Natural Health Trends
Racking up $273 million of revenue in a single year, Natural Health Trends topped Fortune’s list of the 100 Fastest-Growing Companies for the second time in a row in 2017.
But the good news doesn’t end there. Led by CEO Chris Sharng, NHT saw a 112 percent three-year growth in earnings per share, a 73 percent growth in revenue over three years, and a 64-percent total three-year return. Not too shabby for a multi-level marketing company based out of the California suburb of Rolling Hills Estates.
The Kardashians
Like them or not, the Kardashians are a thriving family business empire, and they did pretty darned well in 2017. After 10 years, 13 seasons and 11 spinoffs of the “Keeping Up With the Kardashians” reality TV show, E! network renewed the family’s contract through 2020 this year, reportedly for a $100 million price.

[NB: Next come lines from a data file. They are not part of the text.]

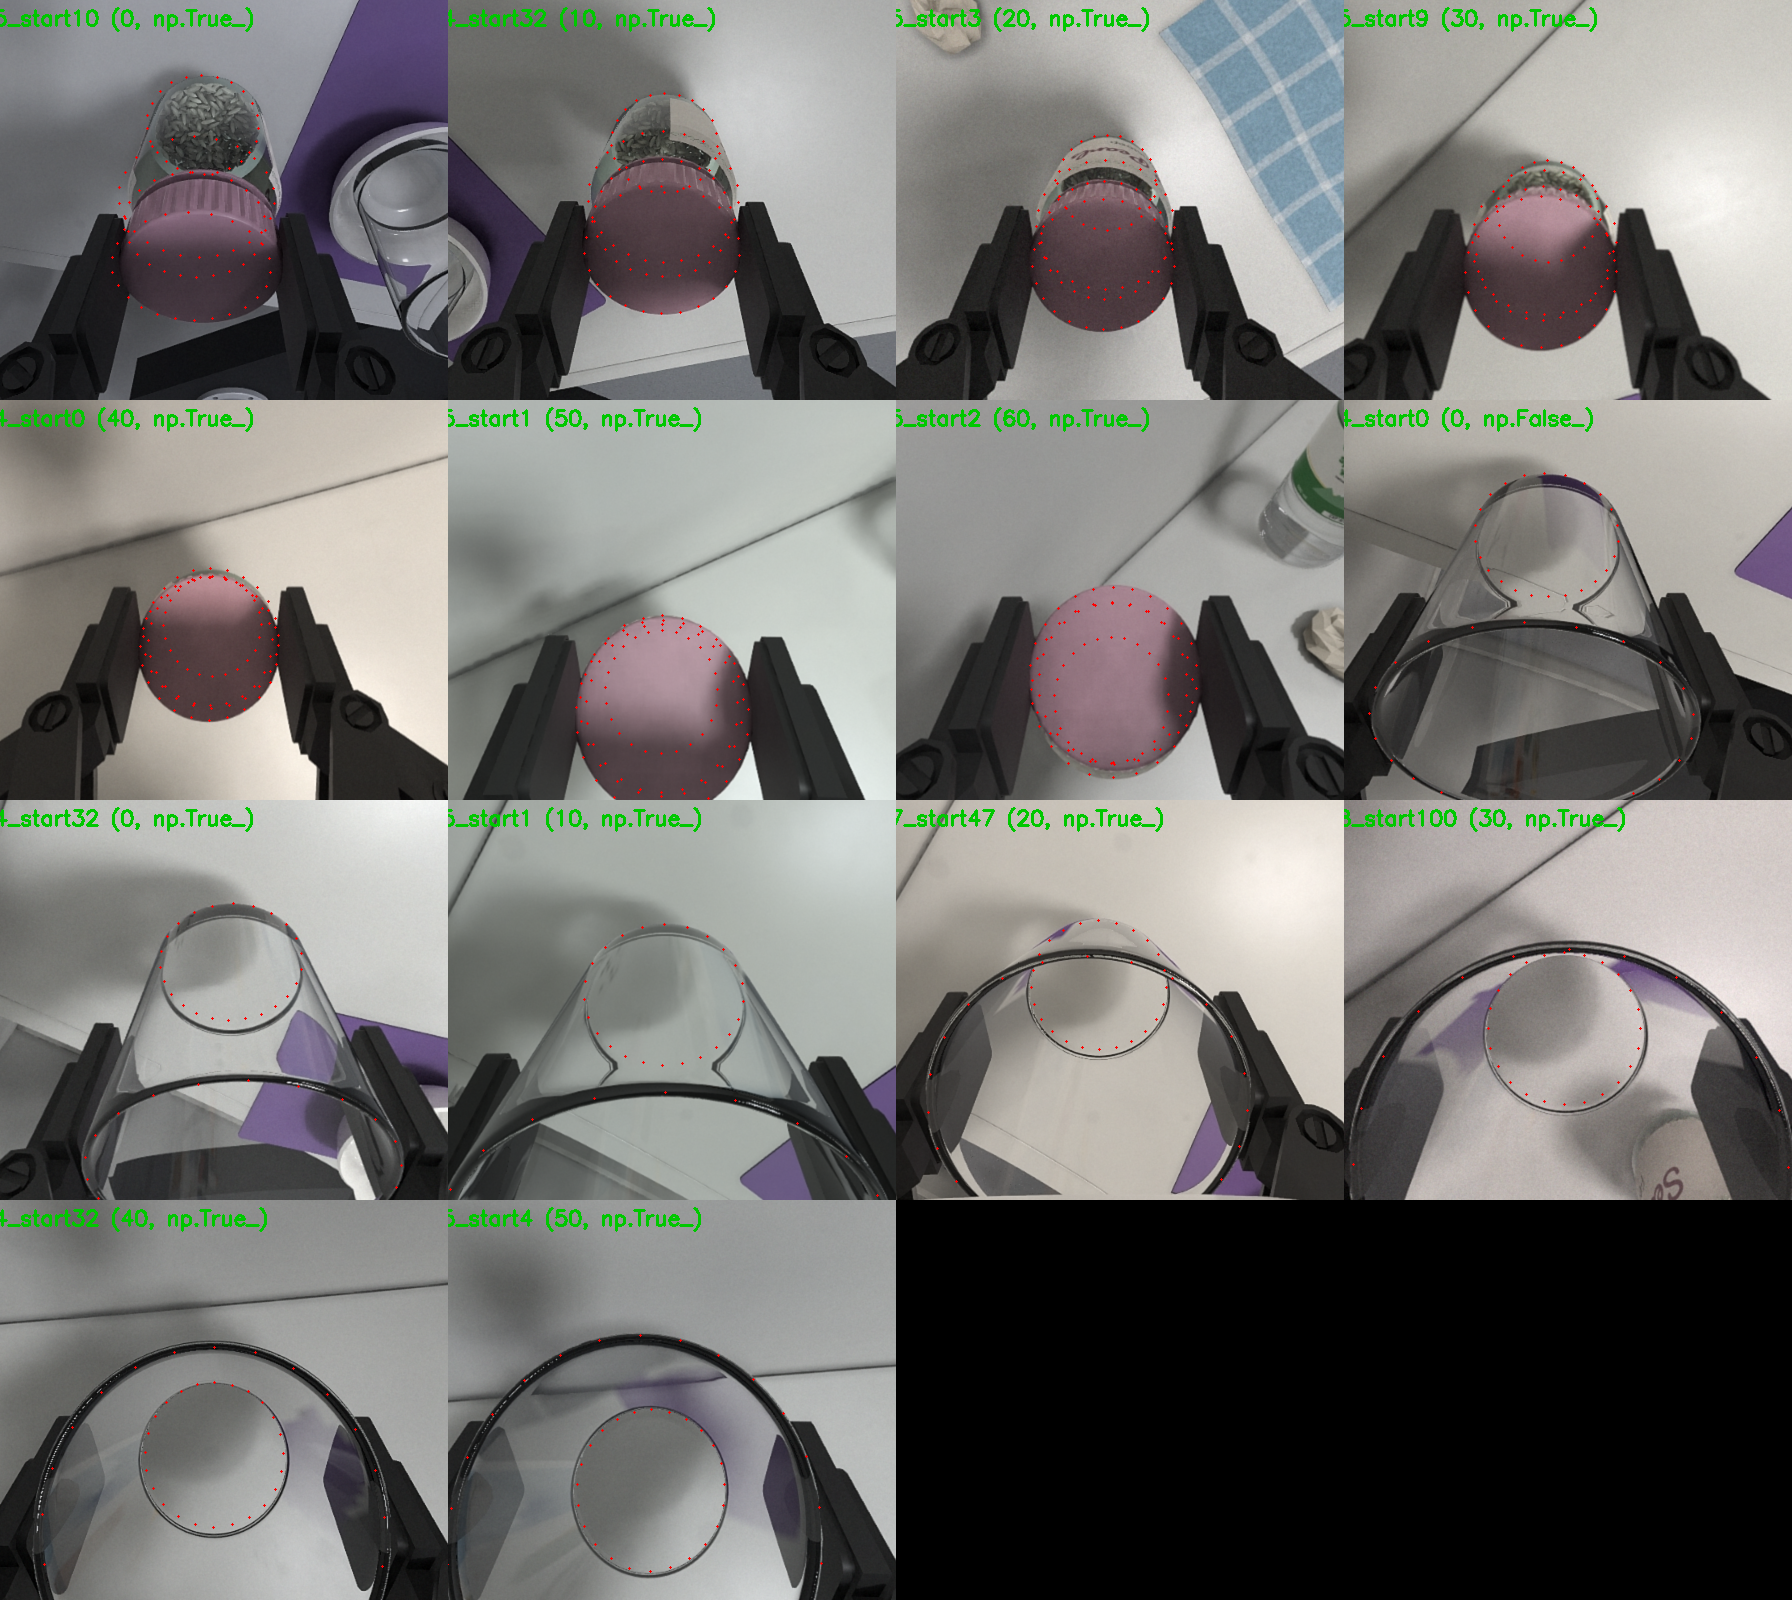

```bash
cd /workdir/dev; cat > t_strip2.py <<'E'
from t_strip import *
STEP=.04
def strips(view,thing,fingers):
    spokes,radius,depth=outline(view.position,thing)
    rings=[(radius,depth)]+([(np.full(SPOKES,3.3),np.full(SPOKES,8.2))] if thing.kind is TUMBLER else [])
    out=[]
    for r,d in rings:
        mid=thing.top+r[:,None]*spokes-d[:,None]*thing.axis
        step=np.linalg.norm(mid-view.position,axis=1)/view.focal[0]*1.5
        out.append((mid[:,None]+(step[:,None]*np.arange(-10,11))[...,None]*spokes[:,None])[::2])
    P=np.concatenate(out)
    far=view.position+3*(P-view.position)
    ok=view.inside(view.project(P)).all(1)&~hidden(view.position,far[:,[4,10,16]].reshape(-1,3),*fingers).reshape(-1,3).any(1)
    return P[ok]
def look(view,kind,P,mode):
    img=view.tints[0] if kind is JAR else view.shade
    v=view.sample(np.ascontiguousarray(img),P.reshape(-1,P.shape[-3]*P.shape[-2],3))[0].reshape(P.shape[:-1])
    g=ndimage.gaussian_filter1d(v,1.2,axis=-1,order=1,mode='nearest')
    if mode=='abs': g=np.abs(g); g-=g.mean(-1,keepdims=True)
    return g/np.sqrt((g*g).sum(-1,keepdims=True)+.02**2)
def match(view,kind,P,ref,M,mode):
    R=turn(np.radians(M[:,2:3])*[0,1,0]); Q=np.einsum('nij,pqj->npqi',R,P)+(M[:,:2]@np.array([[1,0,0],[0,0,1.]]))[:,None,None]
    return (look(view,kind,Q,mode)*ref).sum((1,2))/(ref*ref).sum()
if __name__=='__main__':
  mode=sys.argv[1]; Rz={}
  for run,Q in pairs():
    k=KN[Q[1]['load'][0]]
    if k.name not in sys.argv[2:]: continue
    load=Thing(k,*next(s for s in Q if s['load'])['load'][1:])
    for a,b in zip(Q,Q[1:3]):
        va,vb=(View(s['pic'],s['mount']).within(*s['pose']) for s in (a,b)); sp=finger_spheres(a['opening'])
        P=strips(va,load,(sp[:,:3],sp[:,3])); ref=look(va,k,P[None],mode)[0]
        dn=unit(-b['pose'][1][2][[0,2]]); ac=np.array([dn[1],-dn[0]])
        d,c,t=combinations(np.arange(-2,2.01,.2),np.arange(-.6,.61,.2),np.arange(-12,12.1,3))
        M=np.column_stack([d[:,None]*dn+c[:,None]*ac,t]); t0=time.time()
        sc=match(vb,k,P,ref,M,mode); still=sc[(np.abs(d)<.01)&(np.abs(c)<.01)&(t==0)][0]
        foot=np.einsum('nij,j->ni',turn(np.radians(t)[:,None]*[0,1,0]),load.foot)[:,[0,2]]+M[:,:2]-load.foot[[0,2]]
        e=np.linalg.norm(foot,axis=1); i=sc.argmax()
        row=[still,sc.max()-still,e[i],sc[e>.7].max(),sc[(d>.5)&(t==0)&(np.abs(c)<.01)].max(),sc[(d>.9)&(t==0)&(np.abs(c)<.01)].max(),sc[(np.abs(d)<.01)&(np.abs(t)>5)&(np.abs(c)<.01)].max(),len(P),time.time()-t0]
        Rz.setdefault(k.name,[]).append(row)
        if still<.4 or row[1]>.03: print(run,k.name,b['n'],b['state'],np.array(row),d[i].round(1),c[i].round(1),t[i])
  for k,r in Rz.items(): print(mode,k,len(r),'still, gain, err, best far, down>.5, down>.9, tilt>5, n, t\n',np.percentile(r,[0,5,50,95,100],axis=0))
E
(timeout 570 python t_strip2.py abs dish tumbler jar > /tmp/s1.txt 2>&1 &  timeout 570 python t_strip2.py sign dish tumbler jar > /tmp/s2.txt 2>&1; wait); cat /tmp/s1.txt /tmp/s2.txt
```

That news came in October; before the deal, the women of the Kardashian-Jenner clan sported a combined net worth of $122.5 million in 2017, according to Forbes.
Within the family, Kylie Jenner is the champion among champions. Over just 18 months, her Kylie Cosmetics brand ballooned into a $420 million company, earning her place as the youngest entry on the Forbes 30 Under 30 list for 2017.
Salesforce
You might not have heard of Salesforce yet, but you will soon. For the first time in 2017, Fortune put together a new list dubbed the Future 50, a ranking of companies best poised for breakout growth. Guess who topped it?
That’s right — it’s the San Francisco-based Customer Relationship Management (CRM) platform that just so happens to be the most successful company of its type in the world. Salesforce’s innovative cloud-based sales, service and marketing platform eliminates the need to hire IT experts, and lends the young company a staggering value of $104.35 billion.
Nintendo
Nintendo has been marching to its own quirky drumbeat since it first started making playing cards in 1889, and it has created some of the most beloved and best-selling video game franchises of all time. Beset by confusing marketing failures, the Wii U era was definitely a downbeat one. While the console’s Wii predecessor sold 101.63 million hardware units worldwide, the Wii U only managed to scrape by with 13.56 million. In September 2016, the games maker reported a $57 million operating loss, hedging its bets on its then-upcoming hybrid Switch console to turn things around.
That bet paid off in spades. One of the biggest marketing successes of the year — complete with a Super Bowl LI commercial that has racked up 14 million YouTube views — the Nintendo Switch could hardly stay on the shelves for months after its early March launch. By September, the Switch had already sold 7.63 million hardware units globally accompanied by 27.48 million software units, with Nintendo reporting revenue of $1.9 billion for the second quarter.
In late November, economics journal Toyo Keizai revealed that Nintendo was the most cash-rich company in Japan, with about $8.4 billion in its war chest. The folks at the house of Mario are positively jumping for joy.